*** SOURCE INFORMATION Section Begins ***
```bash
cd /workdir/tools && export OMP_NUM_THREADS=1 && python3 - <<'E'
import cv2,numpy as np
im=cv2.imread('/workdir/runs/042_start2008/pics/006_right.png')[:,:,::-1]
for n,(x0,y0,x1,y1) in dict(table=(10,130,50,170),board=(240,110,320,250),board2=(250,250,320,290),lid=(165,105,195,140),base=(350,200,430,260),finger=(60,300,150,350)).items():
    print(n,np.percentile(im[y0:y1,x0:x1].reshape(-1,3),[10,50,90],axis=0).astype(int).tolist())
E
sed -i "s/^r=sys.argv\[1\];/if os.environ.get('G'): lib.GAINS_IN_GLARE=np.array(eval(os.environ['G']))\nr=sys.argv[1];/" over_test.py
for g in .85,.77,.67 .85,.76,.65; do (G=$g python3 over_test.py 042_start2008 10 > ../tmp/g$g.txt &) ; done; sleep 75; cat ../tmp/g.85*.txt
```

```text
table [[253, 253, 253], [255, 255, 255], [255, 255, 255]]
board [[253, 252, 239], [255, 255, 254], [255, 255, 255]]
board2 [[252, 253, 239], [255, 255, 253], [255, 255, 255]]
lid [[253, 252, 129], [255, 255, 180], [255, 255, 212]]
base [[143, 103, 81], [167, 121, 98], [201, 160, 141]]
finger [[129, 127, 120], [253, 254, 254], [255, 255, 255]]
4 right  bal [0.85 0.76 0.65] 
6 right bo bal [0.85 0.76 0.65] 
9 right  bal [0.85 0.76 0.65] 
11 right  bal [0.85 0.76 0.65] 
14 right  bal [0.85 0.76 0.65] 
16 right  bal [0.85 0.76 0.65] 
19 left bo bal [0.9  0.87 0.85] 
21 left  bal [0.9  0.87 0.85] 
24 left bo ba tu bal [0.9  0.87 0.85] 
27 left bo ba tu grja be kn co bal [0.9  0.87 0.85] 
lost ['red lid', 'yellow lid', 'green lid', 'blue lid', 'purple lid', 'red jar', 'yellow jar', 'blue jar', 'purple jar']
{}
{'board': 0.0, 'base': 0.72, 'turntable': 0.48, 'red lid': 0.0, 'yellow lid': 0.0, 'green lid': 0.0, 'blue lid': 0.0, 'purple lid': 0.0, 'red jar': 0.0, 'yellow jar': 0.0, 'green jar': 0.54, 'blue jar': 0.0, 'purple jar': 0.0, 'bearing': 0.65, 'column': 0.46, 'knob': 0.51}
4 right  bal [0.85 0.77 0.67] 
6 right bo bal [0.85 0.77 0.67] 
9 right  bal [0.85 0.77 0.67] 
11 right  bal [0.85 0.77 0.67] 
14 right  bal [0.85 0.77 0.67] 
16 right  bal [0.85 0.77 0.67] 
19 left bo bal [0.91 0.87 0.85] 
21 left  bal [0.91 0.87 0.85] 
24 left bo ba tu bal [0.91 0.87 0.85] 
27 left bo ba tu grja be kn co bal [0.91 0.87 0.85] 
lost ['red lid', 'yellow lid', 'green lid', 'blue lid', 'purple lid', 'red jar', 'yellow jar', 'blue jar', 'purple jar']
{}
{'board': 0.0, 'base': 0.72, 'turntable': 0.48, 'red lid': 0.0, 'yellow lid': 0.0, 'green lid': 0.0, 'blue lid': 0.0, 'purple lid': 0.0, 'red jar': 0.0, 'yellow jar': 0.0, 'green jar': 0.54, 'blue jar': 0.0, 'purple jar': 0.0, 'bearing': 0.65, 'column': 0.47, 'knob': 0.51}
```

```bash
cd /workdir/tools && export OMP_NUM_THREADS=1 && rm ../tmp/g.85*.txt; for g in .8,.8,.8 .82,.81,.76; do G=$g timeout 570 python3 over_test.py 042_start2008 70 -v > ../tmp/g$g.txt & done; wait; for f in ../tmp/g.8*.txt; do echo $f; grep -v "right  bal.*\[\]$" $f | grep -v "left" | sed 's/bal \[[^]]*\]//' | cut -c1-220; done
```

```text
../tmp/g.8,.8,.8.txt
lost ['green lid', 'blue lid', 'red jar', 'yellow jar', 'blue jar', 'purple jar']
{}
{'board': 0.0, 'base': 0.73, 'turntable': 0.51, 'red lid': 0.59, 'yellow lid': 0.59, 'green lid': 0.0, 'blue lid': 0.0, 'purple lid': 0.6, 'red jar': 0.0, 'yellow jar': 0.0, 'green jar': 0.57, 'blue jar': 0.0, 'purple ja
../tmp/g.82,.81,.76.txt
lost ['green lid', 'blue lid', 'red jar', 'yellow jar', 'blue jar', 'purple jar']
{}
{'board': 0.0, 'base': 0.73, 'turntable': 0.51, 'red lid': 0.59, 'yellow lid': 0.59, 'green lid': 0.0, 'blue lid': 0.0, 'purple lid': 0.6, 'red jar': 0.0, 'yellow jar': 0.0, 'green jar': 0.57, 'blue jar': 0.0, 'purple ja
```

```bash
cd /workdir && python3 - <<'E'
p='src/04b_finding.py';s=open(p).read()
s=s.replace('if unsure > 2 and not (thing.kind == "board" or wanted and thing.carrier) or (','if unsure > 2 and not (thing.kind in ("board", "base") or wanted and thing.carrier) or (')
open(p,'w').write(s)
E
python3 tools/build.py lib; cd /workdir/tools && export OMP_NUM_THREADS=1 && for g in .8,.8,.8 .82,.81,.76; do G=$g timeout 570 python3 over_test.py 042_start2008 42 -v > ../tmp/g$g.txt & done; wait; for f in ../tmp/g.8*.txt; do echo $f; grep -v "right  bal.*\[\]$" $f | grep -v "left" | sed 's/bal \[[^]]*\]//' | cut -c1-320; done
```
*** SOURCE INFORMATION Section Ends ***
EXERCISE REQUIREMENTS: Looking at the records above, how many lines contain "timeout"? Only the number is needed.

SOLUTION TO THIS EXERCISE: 2